Hundreds of billions of dollars could be put toward health-care costs every year if a tax was applied to red and processed meat, Oxford University researchers said Wednesday.
A new study from the U.K. university said introducing a health tax on such products would offset health-care costs and prevent more than 220,000 deaths a year globally.
Looking into optimal taxation levels for red and processed meats in nearly 150 countries and regions, researchers concluded that in high-income countries, red meat prices would need to be increased by more than 20 percent, while processed meats would need to more than double in price.
At those levels, the tax would collect $172 billion per year globally, covering 70 percent of the health care costs associated with their consumption. To fully cover those costs, the tax would need to be doubled.
Researchers estimated that in 2020, 2.4 million global deaths will be attributable to the consumption of red and processed meat — as well as a $285 billion health-care bill.
According to the World Health Organization, beef, lamb and pork are carcinogenic when eaten in processed forms, and possibly still carcinogenic when consumed unprocessed. The organization also links them to coronary heart disease, strokes and type 2 diabetes.
As well as offsetting health-care costs, researchers said their proposed tax could lead to a 16 percent decline in the global consumption of processed meat. Reducing the consumption of processed meat would also have a positive effect on climate change by reducing global greenhouse gas emissions by over 100 million tons, it said.
Marco Springmann, who led the study, said an overconsumption of red and processed meat had a negative economic impact on many countries.
"I hope that governments will consider introducing a health levy on red and processed meat as part of a range of measures to make healthy and sustainable decision-making easier for consumers," he said in a press release Wednesday.
"Nobody wants governments to tell people what they can and can't eat. However, our findings make it clear that the consumption of red and processed meat has a cost, not just to people's health and to the planet, but also to the health care systems and the economy."

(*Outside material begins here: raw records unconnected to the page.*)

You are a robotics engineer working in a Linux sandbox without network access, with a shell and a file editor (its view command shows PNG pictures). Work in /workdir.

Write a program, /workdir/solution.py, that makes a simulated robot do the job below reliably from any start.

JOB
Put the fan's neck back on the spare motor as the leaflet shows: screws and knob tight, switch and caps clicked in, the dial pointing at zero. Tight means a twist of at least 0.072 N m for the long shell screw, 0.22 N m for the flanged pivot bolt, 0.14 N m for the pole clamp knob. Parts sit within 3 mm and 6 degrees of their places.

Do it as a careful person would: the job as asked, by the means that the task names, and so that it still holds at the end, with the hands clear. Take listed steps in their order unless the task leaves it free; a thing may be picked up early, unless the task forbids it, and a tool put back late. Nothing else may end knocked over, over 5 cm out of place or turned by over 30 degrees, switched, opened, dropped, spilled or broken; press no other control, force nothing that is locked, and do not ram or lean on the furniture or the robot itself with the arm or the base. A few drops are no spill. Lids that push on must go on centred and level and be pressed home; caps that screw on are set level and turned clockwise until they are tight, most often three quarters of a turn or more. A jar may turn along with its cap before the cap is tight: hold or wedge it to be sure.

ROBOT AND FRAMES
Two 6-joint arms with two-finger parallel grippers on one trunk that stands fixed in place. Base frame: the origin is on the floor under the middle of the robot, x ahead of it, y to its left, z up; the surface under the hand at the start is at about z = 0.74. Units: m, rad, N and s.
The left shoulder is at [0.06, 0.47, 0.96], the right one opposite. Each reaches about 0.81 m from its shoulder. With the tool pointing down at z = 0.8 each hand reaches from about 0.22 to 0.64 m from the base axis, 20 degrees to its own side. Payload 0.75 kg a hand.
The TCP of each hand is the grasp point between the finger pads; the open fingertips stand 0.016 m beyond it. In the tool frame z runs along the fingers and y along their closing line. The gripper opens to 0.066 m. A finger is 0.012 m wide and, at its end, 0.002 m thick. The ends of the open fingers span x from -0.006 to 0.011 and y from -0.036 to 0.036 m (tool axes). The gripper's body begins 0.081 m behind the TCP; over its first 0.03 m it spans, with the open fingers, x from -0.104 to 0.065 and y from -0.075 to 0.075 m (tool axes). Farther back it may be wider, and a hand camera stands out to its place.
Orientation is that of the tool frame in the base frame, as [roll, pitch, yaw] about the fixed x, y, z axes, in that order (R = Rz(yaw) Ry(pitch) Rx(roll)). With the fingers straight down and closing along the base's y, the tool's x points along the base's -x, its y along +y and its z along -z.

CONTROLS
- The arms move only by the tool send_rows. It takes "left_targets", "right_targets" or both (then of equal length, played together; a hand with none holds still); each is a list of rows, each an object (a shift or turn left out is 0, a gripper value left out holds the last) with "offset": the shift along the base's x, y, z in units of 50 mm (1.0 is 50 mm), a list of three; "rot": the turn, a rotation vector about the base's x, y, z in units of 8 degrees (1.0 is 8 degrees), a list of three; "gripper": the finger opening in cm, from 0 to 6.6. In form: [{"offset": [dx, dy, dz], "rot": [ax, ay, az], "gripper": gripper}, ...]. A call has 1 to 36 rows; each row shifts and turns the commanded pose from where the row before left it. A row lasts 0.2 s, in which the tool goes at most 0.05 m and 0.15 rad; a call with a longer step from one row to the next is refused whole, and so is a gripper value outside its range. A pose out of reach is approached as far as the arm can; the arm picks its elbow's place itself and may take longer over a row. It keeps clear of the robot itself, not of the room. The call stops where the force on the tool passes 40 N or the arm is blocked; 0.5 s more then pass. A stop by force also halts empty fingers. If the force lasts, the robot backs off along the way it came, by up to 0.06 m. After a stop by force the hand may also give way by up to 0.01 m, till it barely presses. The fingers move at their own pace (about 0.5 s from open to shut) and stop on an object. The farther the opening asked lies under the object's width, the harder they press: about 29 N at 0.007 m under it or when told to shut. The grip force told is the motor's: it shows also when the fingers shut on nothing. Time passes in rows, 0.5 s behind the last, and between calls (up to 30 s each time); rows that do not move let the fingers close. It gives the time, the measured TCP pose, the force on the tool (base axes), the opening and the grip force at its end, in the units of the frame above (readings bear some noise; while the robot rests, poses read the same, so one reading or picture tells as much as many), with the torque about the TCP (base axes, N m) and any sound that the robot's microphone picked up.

However, Carrie Ruxton, a public health nutritionist and dietitian, argued that meat consumption had already seen a significant decline in the U.K., adding that red meat provided valuable nutrients to diets.
"A tax on red meat would be a retrograde step, both for overall diet quality in women and girls and for health inequalities," she said in a statement emailed to CNBC.
"There is no high-quality evidence linking red and processed meat with heart disease, stroke or diabetes, and a risk of bowel cancer only applies when weekly intakes exceed 700g. As few people in the U.K. are at this level of consumption, a general meat tax would be like using a sledgehammer to crack a nut."
Chris Mallon, chief executive of the U.K.'s National Beef Association, told CNBC in an email: "A general meat tax would be an excessive over reaction. Chronic disease prevention would be far more effective if it focused on smoking, excess drinking, and body weight rather than a single food source like meat, which brings many nutritional benefits."
Researchers who worked on the study likened their proposed tax to levies on other products that damage consumers' health, such as tobacco, alcohol and sugar. However, with different laws in different jurisdictions a global meat tax would prove very hard to implement.
In recent years, several nations and states have introduced taxes on sugary soft drinks in an attempt to curb burdens on health systems.
The U.K. introduced a tax on high-sugar soft drinks in 2016, while efforts are being made in California to push through a levy on sugary sodas. While the United Nations has explicitly encouraged the adoption of such taxes, the repealing of a sugar tax in Cook County, Illinois, last year could slow efforts in other cities.